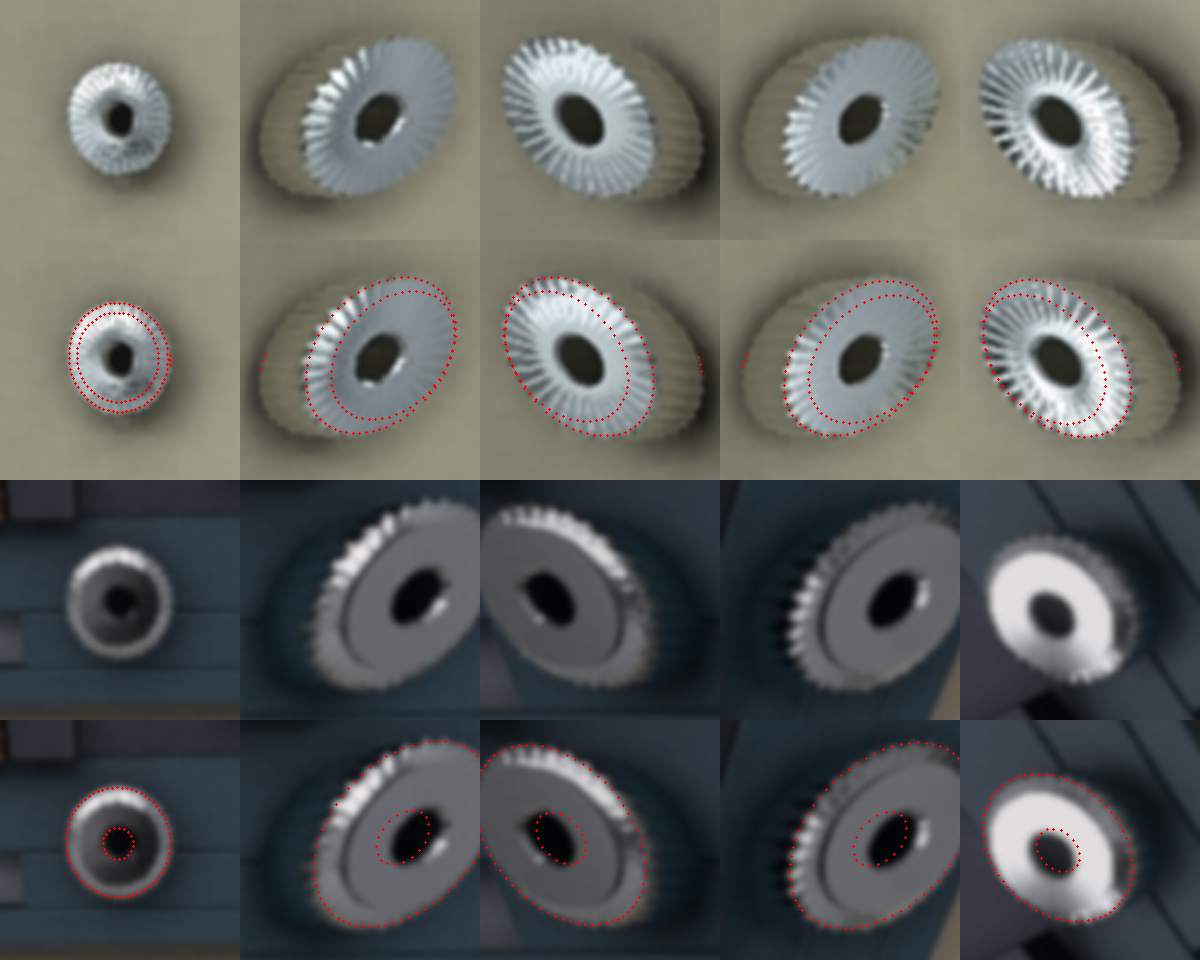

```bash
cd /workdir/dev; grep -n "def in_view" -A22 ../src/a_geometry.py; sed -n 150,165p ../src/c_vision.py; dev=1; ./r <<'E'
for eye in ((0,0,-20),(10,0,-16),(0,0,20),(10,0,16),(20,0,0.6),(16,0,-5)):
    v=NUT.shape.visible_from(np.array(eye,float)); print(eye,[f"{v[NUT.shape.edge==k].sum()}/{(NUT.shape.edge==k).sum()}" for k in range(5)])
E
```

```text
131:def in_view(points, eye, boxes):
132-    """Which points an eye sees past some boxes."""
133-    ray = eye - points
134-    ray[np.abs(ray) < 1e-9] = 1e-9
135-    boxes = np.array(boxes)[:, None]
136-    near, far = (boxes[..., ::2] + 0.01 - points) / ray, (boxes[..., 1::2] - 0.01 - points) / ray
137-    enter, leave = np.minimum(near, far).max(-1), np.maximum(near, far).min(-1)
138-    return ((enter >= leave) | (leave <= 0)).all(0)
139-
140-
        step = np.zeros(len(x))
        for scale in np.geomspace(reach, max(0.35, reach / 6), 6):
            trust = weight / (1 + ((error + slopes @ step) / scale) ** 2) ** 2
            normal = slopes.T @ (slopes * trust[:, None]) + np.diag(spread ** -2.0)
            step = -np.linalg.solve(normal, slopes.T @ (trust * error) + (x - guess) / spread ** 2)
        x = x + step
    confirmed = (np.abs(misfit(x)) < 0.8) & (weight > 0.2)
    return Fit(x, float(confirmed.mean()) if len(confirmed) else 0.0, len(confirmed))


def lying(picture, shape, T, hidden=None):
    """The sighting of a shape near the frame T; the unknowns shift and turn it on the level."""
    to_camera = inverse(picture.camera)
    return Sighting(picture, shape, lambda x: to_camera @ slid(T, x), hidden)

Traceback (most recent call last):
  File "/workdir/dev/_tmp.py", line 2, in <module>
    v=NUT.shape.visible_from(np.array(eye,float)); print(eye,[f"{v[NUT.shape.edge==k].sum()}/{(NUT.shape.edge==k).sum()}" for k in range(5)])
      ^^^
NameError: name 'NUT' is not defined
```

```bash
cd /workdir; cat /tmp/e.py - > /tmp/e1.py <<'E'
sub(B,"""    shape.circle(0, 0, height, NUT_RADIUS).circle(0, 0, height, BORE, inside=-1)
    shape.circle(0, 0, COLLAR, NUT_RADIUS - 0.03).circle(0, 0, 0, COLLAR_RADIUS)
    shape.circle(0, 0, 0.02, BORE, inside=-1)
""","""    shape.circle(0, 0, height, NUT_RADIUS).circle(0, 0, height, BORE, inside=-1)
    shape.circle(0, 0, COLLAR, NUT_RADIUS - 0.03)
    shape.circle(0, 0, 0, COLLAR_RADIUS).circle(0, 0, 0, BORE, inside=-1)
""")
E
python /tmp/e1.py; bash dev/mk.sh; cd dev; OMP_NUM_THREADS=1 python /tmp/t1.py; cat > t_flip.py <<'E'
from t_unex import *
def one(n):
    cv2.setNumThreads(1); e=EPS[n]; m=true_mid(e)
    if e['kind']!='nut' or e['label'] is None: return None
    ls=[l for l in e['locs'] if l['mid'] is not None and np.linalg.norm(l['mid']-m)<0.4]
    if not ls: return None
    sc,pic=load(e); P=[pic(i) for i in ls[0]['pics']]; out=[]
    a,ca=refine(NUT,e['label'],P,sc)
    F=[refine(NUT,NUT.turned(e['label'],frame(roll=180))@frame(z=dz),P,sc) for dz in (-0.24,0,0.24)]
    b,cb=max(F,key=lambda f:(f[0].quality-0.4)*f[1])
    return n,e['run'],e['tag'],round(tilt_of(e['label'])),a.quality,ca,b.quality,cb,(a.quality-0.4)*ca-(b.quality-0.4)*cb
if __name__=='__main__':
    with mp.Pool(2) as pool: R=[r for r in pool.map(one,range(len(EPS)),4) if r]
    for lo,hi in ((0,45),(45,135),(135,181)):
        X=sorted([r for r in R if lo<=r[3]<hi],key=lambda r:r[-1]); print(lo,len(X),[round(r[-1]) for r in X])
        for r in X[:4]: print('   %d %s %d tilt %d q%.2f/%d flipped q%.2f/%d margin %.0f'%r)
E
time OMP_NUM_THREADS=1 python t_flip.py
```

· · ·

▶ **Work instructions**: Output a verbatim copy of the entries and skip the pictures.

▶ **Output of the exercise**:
```bash
cd /workdir/dev; grep -n "def in_view" -A22 ../src/a_geometry.py; sed -n 150,165p ../src/c_vision.py; dev=1; ./r <<'E'
for eye in ((0,0,-20),(10,0,-16),(0,0,20),(10,0,16),(20,0,0.6),(16,0,-5)):
    v=NUT.shape.visible_from(np.array(eye,float)); print(eye,[f"{v[NUT.shape.edge==k].sum()}/{(NUT.shape.edge==k).sum()}" for k in range(5)])
E
```

```text
131:def in_view(points, eye, boxes):
132-    """Which points an eye sees past some boxes."""
133-    ray = eye - points
134-    ray[np.abs(ray) < 1e-9] = 1e-9
135-    boxes = np.array(boxes)[:, None]
136-    near, far = (boxes[..., ::2] + 0.01 - points) / ray, (boxes[..., 1::2] - 0.01 - points) / ray
137-    enter, leave = np.minimum(near, far).max(-1), np.maximum(near, far).min(-1)
138-    return ((enter >= leave) | (leave <= 0)).all(0)
139-
140-
        step = np.zeros(len(x))
        for scale in np.geomspace(reach, max(0.35, reach / 6), 6):
            trust = weight / (1 + ((error + slopes @ step) / scale) ** 2) ** 2
            normal = slopes.T @ (slopes * trust[:, None]) + np.diag(spread ** -2.0)
            step = -np.linalg.solve(normal, slopes.T @ (trust * error) + (x - guess) / spread ** 2)
        x = x + step
    confirmed = (np.abs(misfit(x)) < 0.8) & (weight > 0.2)
    return Fit(x, float(confirmed.mean()) if len(confirmed) else 0.0, len(confirmed))


def lying(picture, shape, T, hidden=None):
    """The sighting of a shape near the frame T; the unknowns shift and turn it on the level."""
    to_camera = inverse(picture.camera)
    return Sighting(picture, shape, lambda x: to_camera @ slid(T, x), hidden)

Traceback (most recent call last):
  File "/workdir/dev/_tmp.py", line 2, in <module>
    v=NUT.shape.visible_from(np.array(eye,float)); print(eye,[f"{v[NUT.shape.edge==k].sum()}/{(NUT.shape.edge==k).sum()}" for k in range(5)])
      ^^^
NameError: name 'NUT' is not defined
```

```bash
cd /workdir; cat /tmp/e.py - > /tmp/e1.py <<'E'
sub(B,"""    shape.circle(0, 0, height, NUT_RADIUS).circle(0, 0, height, BORE, inside=-1)
    shape.circle(0, 0, COLLAR, NUT_RADIUS - 0.03).circle(0, 0, 0, COLLAR_RADIUS)
    shape.circle(0, 0, 0.02, BORE, inside=-1)
""","""    shape.circle(0, 0, height, NUT_RADIUS).circle(0, 0, height, BORE, inside=-1)
    shape.circle(0, 0, COLLAR, NUT_RADIUS - 0.03)
    shape.circle(0, 0, 0, COLLAR_RADIUS).circle(0, 0, 0, BORE, inside=-1)
""")
E
python /tmp/e1.py; bash dev/mk.sh; cd dev; OMP_NUM_THREADS=1 python /tmp/t1.py; cat > t_flip.py <<'E'
from t_unex import *
def one(n):
    cv2.setNumThreads(1); e=EPS[n]; m=true_mid(e)
    if e['kind']!='nut' or e['label'] is None: return None
    ls=[l for l in e['locs'] if l['mid'] is not None and np.linalg.norm(l['mid']-m)<0.4]
    if not ls: return None
    sc,pic=load(e); P=[pic(i) for i in ls[0]['pics']]; out=[]
    a,ca=refine(NUT,e['label'],P,sc)
    F=[refine(NUT,NUT.turned(e['label'],frame(roll=180))@frame(z=dz),P,sc) for dz in (-0.24,0,0.24)]
    b,cb=max(F,key=lambda f:(f[0].quality-0.4)*f[1])
    return n,e['run'],e['tag'],round(tilt_of(e['label'])),a.quality,ca,b.quality,cb,(a.quality-0.4)*ca-(b.quality-0.4)*cb
if __name__=='__main__':
    with mp.Pool(2) as pool: R=[r for r in pool.map(one,range(len(EPS)),4) if r]
    for lo,hi in ((0,45),(45,135),(135,181)):
        X=sorted([r for r in R if lo<=r[3]<hi],key=lambda r:r[-1]); print(lo,len(X),[round(r[-1]) for r in X])
        for r in X[:4]: print('   %d %s %d tilt %d q%.2f/%d flipped q%.2f/%d margin %.0f'%r)
E
time OMP_NUM_THREADS=1 python t_flip.py
```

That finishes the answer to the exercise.